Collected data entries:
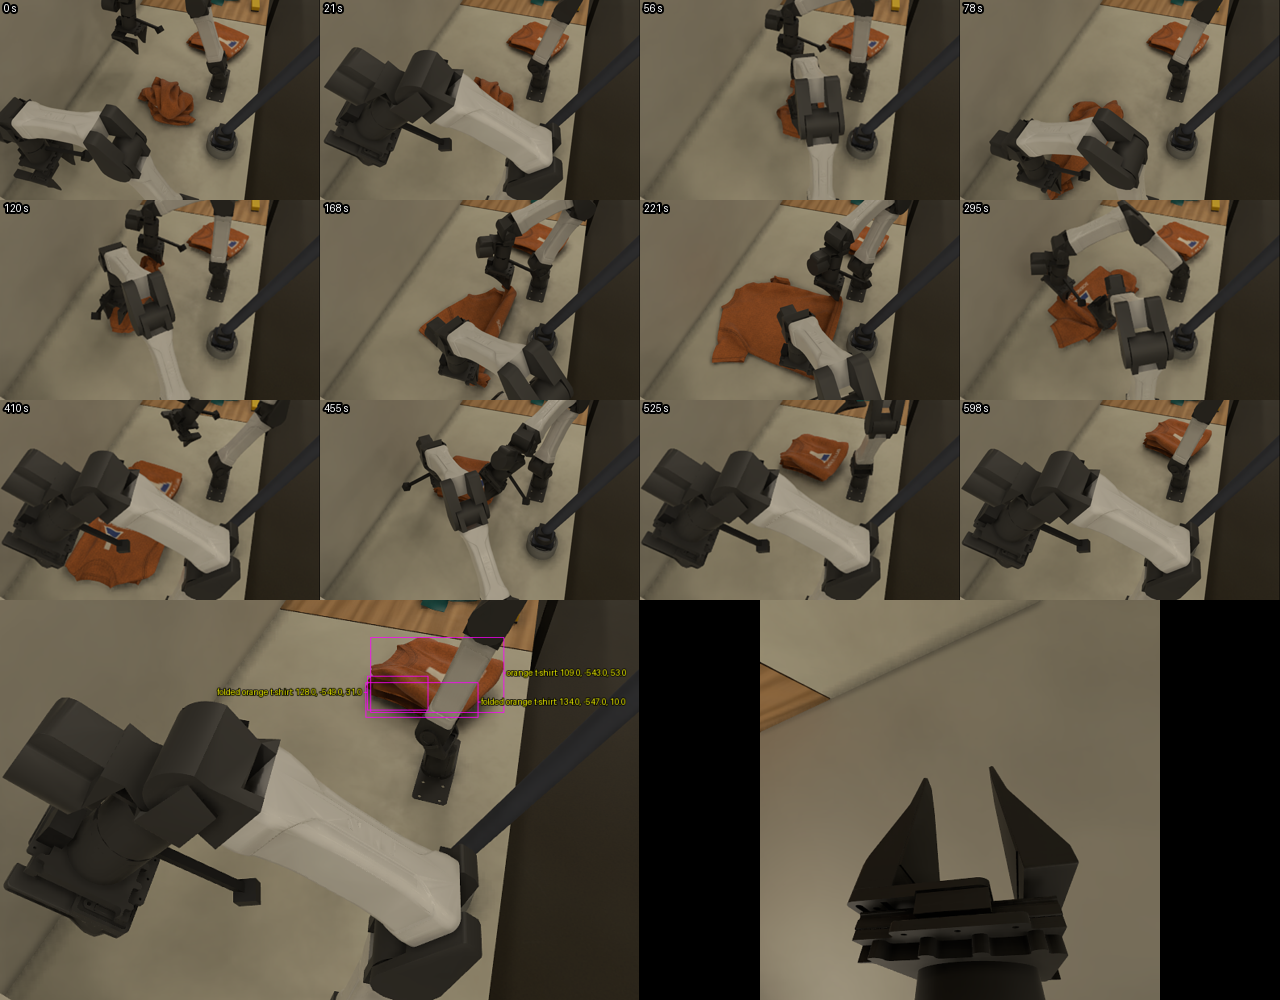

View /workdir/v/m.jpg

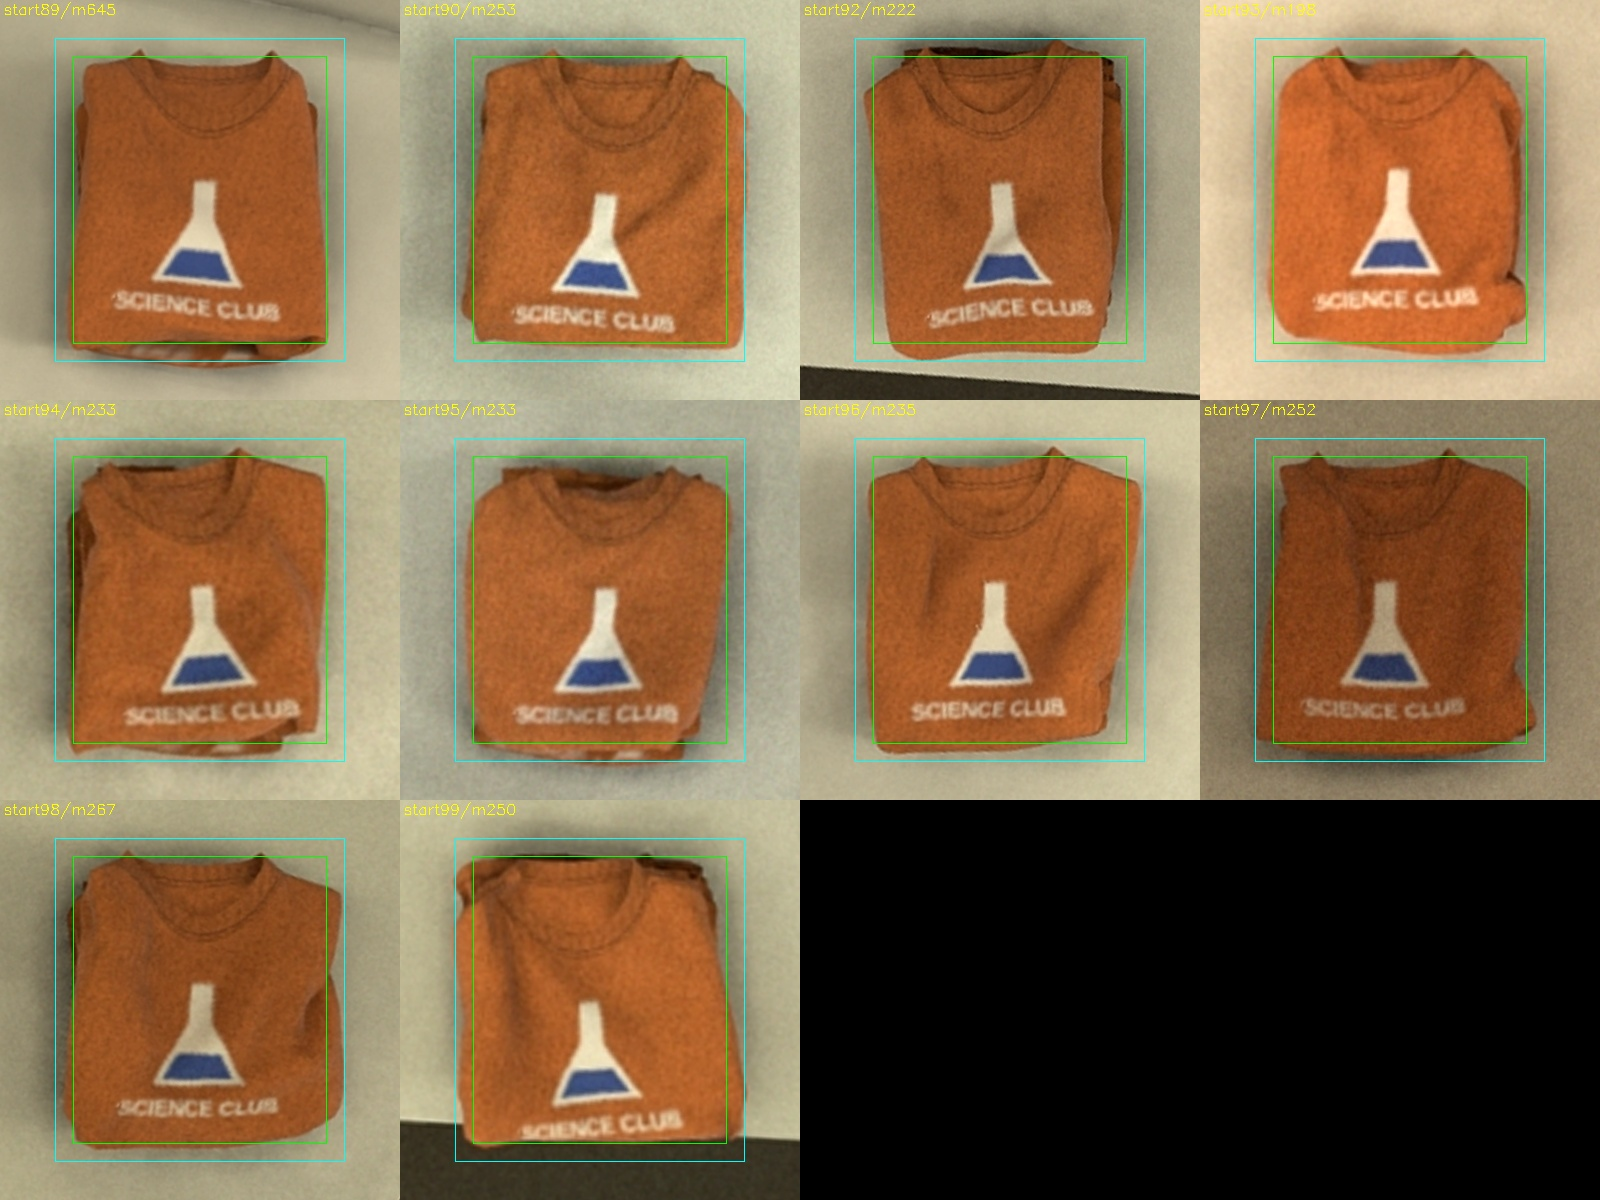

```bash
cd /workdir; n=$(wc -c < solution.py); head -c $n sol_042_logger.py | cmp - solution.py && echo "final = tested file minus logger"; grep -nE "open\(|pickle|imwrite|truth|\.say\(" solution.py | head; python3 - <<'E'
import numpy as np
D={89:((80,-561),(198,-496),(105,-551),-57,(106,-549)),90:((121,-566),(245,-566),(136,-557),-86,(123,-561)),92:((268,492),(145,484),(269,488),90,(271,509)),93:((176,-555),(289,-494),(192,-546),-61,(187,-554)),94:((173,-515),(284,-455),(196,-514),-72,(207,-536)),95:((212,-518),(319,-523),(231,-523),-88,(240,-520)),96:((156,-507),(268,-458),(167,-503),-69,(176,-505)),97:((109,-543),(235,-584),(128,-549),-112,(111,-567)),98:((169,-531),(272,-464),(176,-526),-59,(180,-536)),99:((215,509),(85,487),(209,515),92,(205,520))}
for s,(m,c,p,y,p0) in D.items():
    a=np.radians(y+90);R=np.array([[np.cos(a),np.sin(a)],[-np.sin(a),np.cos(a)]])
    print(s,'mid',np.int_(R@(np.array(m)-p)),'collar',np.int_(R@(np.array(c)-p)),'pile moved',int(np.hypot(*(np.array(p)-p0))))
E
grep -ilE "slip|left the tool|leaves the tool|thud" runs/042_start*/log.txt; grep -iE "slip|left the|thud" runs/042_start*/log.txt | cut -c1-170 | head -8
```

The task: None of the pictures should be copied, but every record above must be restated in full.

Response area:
View /workdir/v/m.jpg


```bash
cd /workdir; n=$(wc -c < solution.py); head -c $n sol_042_logger.py | cmp - solution.py && echo "final = tested file minus logger"; grep -nE "open\(|pickle|imwrite|truth|\.say\(" solution.py | head; python3 - <<'E'
import numpy as np
D={89:((80,-561),(198,-496),(105,-551),-57,(106,-549)),90:((121,-566),(245,-566),(136,-557),-86,(123,-561)),92:((268,492),(145,484),(269,488),90,(271,509)),93:((176,-555),(289,-494),(192,-546),-61,(187,-554)),94:((173,-515),(284,-455),(196,-514),-72,(207,-536)),95:((212,-518),(319,-523),(231,-523),-88,(240,-520)),96:((156,-507),(268,-458),(167,-503),-69,(176,-505)),97:((109,-543),(235,-584),(128,-549),-112,(111,-567)),98:((169,-531),(272,-464),(176,-526),-59,(180,-536)),99:((215,509),(85,487),(209,515),92,(205,520))}
for s,(m,c,p,y,p0) in D.items():
    a=np.radians(y+90);R=np.array([[np.cos(a),np.sin(a)],[-np.sin(a),np.cos(a)]])
    print(s,'mid',np.int_(R@(np.array(m)-p)),'collar',np.int_(R@(np.array(c)-p)),'pile moved',int(np.hypot(*(np.array(p)-p0))))
E
grep -ilE "slip|left the tool|leaves the tool|thud" runs/042_start*/log.txt; grep -iE "slip|left the|thud" runs/042_start*/log.txt | cut -c1-170 | head -8
```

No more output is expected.